The naive way of creating a graphical program would be to set up the data flow like:
Input_UI-->Display_UI-->Data_Model
The user manipulates the Input_UI which directly alters the onscreen graphics of the Display_UI. Only when the user saved would the Data_Model come into play. This type of data flow makes undo/redo (and other things) very hard to implement especially in a painting e.g. compositing program. Every single operation has to know how to undo itself and has to be able operate on the altered graphic.
The better way is to set up a data flow like this:
Input_UI-->Data_Model-->Display_UI
The user manipulates the Input_UI which communicates to the Data_Model which manipulations the user chose. The Data_Model records the process e.g. "add file jpg.1 at rect {0,0,100,100}". A change to the Data_Model sends a notification to the Display_UI which reads the changed data and implements the process described.
The Data_Model rolls itself back and the Display_UI simply draws what the Data_Model tells it to. The Display_UI doesn't have to understand the undo process at all.

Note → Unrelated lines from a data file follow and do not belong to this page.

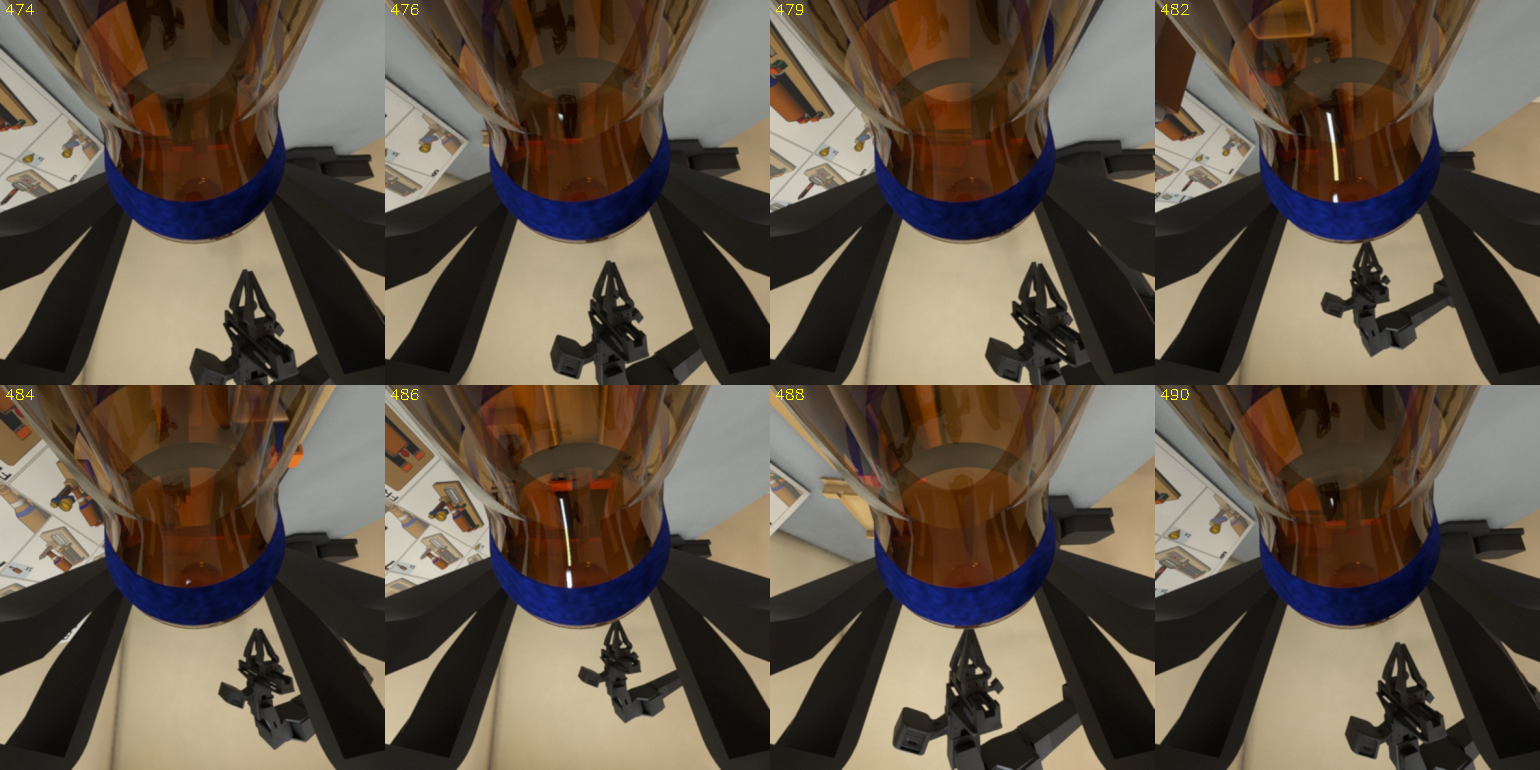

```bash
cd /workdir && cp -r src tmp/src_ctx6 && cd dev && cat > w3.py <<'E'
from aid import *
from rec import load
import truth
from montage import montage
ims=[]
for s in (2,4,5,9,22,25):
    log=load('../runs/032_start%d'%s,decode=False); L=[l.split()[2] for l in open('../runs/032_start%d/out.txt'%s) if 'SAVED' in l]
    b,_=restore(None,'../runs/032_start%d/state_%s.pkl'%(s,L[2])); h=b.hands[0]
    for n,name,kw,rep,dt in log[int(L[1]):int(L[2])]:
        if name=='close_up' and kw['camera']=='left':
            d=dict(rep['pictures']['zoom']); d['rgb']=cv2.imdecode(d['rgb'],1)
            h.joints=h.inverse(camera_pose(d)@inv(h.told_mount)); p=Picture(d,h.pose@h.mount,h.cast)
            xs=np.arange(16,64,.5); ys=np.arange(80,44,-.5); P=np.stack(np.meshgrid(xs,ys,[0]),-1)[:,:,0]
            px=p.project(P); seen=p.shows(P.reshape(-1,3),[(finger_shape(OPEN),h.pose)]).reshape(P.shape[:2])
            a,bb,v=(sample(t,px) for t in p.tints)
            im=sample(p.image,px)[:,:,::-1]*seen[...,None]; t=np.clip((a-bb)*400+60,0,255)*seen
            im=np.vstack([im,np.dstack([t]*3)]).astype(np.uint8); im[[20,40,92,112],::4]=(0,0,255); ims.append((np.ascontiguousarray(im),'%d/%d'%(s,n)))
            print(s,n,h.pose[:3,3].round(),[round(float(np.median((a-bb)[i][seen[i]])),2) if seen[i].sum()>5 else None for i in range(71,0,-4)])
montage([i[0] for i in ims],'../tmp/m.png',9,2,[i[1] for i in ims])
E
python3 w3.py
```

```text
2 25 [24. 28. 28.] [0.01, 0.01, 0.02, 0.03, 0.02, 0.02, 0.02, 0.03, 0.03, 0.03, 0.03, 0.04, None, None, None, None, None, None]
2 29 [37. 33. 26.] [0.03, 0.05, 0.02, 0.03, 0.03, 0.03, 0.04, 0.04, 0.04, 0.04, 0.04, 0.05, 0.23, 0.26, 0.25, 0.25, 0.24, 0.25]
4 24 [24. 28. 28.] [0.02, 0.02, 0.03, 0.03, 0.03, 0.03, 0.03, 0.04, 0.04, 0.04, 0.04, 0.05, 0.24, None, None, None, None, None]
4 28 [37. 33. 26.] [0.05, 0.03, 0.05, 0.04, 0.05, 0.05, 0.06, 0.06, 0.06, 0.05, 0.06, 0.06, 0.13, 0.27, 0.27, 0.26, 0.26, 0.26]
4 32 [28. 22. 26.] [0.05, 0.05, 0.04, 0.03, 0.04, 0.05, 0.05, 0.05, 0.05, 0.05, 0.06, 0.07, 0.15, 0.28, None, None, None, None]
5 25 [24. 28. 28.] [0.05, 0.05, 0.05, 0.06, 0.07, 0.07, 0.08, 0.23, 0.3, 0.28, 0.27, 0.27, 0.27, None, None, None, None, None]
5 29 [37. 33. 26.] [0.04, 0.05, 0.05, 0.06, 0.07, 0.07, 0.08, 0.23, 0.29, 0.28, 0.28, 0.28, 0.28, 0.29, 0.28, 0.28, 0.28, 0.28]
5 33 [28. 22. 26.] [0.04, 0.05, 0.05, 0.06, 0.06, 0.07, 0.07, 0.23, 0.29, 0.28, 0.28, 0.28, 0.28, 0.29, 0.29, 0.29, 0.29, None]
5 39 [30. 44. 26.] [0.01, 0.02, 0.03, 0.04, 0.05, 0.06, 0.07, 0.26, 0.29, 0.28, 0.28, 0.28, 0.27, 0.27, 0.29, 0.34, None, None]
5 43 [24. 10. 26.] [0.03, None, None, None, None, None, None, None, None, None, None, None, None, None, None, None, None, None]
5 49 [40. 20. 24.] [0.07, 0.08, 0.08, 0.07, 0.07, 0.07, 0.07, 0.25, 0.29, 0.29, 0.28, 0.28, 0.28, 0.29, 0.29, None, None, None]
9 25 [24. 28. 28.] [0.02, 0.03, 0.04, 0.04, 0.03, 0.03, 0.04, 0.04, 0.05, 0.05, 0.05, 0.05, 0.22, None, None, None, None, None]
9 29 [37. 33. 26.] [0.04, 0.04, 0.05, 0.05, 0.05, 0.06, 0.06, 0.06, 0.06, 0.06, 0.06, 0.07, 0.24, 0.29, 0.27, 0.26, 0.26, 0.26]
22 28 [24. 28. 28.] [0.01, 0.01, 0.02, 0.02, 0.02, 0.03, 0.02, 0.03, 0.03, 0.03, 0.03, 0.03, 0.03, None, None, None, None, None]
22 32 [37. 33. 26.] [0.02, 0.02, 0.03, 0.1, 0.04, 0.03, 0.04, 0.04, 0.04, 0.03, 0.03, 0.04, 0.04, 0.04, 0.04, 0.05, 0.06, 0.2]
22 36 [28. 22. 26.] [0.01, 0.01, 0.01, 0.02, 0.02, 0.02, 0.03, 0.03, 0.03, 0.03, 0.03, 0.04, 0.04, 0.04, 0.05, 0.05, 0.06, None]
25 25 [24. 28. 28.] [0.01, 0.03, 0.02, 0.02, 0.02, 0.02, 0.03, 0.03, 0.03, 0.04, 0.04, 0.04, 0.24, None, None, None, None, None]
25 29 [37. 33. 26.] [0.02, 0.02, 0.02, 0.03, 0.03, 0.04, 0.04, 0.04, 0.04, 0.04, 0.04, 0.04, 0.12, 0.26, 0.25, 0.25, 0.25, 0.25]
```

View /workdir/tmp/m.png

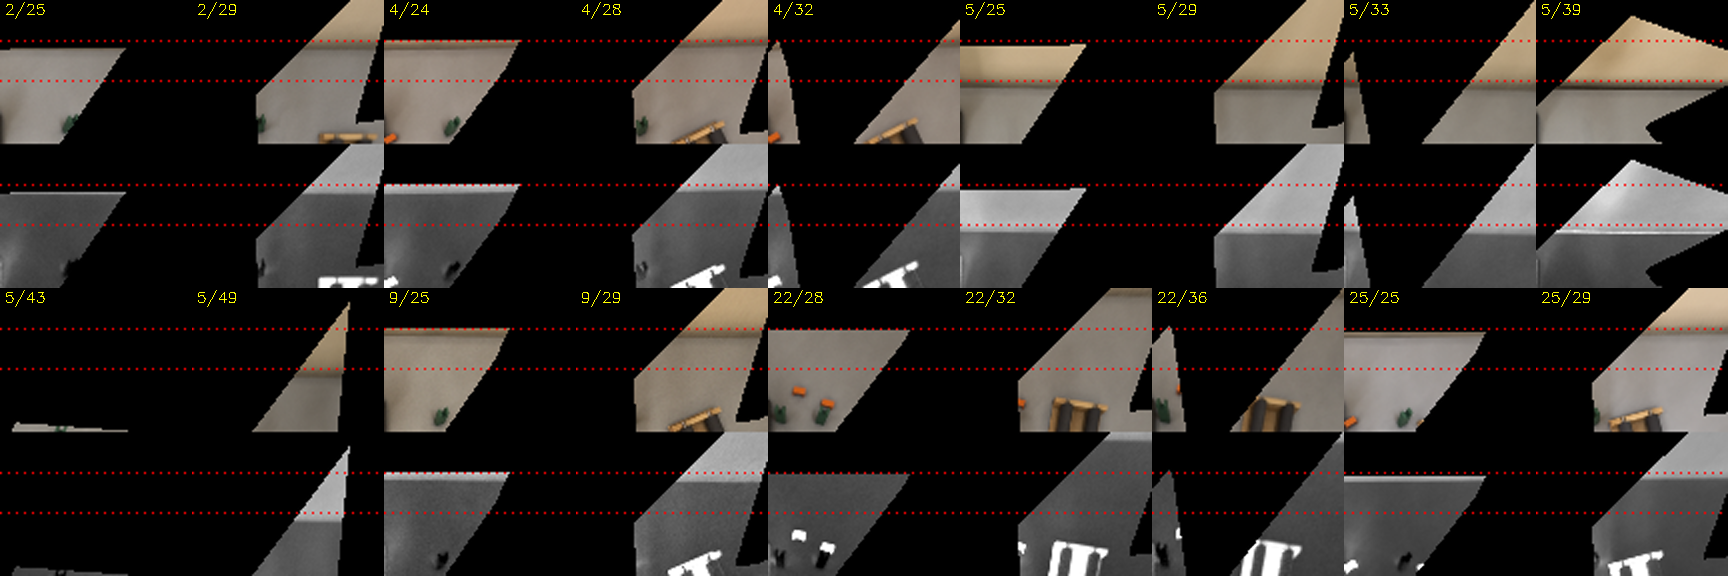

In a drawing program you would create logical layers of individual graphical objects so that redoing is just a matter of removing layers in the reverse order they were added. For painting/composition programs, you have to start at the last save point and recreate the graphic going forward until the last-1 step.
So, in your examples for a compositing program:
The Data_Model stores the coordinates of the selected area (the entire canvas) which is still just "rect {0,0,canvas.width,canvas.height}" and then the operation "fill with black". For undo, the Display_UI whips the image back to the last save point and then invisibly applies the changes made up to last-1.
You just need to save a cache of the image up until the next save. At that point, the Data_Modal commits all the changes and exports the composition to a file. The next time the app starts, it begins with the image from the last time. If you want infinite undo, then yes you have to save the imported image permanently.
The way to approach this is to ignore the GUI and instead think about how you would design an app to be run from the command line with out any GUI input or output. The Data_Modal would work just the same. It would save the text commands and the data (e.g. imported images) for creating the output image, not just a snapshot of the image on screen.
I like the simplicity of 1 and 3 but
it seems like the only realistic
option is 2.
I'm not sure what "3" is, since you only appear to have two options in your question.
With respect to the memory consumption of #1, it's only an issue if you use memory. Only hold onto history in memory for as long as it takes an AsyncTask (or possibly a regular background thread working off a LinkedBlockingQueue) to write them to the SD card. No SD card -- no undo/redo. On an undo, if your history has already written it to disk, reload it from disk. Just be sure to clean up the SD card (delete history on a clean exit, delete all lingering files on next startup).
Bear in mind that I have never written a painting application, let alone on Android, and so there may yet be performance problems (e.g., undo may take a second to load the bitmap off of the SD card).